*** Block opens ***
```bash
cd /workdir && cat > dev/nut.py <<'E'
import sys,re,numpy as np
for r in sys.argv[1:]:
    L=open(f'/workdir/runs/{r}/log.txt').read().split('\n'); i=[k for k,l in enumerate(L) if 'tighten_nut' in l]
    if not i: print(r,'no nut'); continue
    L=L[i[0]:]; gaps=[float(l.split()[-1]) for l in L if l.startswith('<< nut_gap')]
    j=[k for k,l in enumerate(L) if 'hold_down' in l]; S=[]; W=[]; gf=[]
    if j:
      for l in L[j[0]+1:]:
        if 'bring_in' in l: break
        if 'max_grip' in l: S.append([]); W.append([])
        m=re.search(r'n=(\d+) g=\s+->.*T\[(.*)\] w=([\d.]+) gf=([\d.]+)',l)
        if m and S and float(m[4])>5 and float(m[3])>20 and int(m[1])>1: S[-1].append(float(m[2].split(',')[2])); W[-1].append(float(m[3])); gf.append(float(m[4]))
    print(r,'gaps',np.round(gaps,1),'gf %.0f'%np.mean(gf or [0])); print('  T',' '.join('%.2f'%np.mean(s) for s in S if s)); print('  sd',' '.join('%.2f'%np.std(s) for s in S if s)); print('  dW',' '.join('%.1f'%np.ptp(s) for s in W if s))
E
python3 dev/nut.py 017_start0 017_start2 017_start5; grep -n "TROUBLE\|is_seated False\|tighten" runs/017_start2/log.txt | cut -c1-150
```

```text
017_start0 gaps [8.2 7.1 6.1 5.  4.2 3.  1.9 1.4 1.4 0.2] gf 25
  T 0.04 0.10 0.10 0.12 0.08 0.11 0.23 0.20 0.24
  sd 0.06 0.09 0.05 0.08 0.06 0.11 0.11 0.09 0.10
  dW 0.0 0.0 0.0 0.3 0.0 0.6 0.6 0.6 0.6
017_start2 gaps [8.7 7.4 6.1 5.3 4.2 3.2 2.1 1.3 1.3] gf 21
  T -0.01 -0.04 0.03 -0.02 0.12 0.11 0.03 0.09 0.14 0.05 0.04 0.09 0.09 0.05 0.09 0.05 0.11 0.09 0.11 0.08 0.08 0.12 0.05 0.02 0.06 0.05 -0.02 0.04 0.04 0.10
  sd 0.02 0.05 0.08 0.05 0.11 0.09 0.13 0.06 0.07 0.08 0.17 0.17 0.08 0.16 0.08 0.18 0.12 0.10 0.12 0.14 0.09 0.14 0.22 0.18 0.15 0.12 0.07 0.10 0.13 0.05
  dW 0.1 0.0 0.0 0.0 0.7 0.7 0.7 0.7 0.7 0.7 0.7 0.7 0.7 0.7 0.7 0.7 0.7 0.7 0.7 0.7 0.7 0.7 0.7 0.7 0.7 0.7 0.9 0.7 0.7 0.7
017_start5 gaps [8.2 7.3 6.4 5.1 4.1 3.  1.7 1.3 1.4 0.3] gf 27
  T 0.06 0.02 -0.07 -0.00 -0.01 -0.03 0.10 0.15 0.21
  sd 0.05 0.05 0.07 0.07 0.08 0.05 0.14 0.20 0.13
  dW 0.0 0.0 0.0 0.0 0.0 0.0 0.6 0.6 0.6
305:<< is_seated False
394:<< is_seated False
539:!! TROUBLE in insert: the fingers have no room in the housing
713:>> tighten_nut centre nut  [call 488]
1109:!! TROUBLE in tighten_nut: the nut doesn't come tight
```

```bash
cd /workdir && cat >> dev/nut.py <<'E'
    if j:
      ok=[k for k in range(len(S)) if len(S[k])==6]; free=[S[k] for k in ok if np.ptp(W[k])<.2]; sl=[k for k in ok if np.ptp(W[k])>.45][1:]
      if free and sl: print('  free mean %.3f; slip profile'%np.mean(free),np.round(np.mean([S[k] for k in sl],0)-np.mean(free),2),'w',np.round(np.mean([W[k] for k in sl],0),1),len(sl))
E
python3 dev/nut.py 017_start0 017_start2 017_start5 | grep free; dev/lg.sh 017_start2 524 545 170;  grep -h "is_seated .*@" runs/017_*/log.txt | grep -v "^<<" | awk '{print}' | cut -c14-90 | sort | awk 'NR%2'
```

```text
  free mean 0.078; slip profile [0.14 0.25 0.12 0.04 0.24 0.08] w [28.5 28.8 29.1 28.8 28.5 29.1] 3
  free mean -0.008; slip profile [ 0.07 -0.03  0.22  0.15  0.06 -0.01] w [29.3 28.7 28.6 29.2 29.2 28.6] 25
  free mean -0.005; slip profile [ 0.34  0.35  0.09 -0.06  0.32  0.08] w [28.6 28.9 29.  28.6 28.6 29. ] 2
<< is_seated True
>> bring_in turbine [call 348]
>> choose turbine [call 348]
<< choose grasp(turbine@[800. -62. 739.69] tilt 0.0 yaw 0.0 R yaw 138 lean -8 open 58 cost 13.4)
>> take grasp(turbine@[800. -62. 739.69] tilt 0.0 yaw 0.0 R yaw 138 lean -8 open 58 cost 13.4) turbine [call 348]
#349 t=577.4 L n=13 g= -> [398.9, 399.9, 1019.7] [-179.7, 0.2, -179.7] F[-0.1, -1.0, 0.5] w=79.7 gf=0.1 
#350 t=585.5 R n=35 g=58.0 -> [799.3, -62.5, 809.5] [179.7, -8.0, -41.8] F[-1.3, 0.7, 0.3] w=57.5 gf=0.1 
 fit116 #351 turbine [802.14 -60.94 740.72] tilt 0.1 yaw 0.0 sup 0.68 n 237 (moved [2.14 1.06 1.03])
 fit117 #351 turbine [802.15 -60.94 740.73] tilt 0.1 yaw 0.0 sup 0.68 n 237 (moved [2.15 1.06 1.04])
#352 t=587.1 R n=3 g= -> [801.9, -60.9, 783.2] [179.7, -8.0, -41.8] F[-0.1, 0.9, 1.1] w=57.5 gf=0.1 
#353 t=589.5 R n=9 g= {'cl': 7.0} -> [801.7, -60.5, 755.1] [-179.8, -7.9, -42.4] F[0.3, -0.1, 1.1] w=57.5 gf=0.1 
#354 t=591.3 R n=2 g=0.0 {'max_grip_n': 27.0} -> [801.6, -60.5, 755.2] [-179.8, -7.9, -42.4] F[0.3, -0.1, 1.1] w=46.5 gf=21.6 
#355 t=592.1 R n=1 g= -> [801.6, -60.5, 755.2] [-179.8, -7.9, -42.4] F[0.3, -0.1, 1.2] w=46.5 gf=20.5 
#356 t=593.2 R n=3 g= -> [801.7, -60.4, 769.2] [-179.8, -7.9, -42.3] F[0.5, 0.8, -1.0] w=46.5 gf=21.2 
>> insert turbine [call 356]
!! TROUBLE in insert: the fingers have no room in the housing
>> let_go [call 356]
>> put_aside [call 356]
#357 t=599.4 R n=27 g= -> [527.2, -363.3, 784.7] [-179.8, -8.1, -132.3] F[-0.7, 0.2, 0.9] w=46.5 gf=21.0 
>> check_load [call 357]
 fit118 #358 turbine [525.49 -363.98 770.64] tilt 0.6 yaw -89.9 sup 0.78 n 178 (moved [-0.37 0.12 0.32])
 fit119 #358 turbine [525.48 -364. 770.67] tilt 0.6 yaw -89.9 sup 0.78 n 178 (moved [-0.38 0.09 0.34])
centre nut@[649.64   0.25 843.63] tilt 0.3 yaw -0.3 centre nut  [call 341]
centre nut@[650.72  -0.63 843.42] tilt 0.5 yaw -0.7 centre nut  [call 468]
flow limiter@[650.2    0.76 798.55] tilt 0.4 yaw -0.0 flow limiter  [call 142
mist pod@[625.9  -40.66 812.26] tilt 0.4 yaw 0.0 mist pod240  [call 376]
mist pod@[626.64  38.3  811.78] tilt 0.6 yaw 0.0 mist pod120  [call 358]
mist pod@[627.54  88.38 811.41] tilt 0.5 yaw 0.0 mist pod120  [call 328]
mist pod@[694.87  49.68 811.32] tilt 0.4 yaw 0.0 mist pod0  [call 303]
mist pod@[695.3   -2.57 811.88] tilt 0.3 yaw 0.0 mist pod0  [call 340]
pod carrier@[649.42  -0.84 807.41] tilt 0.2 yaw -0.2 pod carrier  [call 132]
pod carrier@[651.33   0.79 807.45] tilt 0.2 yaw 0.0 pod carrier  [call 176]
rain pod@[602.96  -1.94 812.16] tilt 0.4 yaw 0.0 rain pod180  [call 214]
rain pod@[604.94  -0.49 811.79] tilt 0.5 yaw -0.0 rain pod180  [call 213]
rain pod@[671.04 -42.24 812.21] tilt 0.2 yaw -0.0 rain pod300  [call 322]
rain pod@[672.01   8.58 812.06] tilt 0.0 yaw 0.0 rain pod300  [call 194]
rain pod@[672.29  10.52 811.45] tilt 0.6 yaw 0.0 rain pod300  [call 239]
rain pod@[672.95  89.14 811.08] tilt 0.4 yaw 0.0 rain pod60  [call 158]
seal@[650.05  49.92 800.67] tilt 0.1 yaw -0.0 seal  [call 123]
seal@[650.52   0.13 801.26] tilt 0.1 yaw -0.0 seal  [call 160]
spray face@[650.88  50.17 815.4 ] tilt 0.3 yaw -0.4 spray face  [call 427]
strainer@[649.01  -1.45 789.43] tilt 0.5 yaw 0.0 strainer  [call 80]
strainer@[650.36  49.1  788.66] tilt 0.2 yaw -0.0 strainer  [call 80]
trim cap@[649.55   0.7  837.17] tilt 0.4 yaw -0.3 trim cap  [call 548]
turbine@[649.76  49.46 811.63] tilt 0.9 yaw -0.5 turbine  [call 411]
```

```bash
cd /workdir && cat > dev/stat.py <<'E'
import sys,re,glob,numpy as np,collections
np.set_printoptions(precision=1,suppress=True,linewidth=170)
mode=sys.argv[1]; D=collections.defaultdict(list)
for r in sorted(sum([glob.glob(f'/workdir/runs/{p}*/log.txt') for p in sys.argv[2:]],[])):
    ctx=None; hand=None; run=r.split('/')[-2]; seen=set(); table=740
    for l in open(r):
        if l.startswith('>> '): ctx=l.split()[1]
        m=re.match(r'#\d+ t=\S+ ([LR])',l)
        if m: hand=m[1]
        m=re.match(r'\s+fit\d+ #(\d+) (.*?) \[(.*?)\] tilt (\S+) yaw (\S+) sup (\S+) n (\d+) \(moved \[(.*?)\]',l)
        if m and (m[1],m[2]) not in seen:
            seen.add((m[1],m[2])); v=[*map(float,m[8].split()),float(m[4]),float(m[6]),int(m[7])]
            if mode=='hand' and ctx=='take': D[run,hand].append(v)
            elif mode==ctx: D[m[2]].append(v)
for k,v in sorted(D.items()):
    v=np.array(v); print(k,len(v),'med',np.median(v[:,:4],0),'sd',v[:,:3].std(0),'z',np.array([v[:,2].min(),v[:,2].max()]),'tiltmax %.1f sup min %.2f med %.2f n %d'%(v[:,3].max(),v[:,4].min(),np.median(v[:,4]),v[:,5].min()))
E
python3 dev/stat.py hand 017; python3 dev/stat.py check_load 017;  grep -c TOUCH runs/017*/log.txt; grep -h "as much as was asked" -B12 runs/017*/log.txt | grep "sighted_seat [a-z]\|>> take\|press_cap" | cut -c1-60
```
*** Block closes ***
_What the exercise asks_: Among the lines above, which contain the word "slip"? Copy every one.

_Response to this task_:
      if free and sl: print('  free mean %.3f; slip profile'%np.mean(free),np.round(np.mean([S[k] for k in sl],0)-np.mean(free),2),'w',np.round(np.mean([W[k] for k in sl],0),1),len(sl))
  free mean 0.078; slip profile [0.14 0.25 0.12 0.04 0.24 0.08] w [28.5 28.8 29.1 28.8 28.5 29.1] 3
  free mean -0.008; slip profile [ 0.07 -0.03  0.22  0.15  0.06 -0.01] w [29.3 28.7 28.6 29.2 29.2 28.6] 25
  free mean -0.005; slip profile [ 0.34  0.35  0.09 -0.06  0.32  0.08] w [28.6 28.9 29.  28.6 28.6 29. ] 2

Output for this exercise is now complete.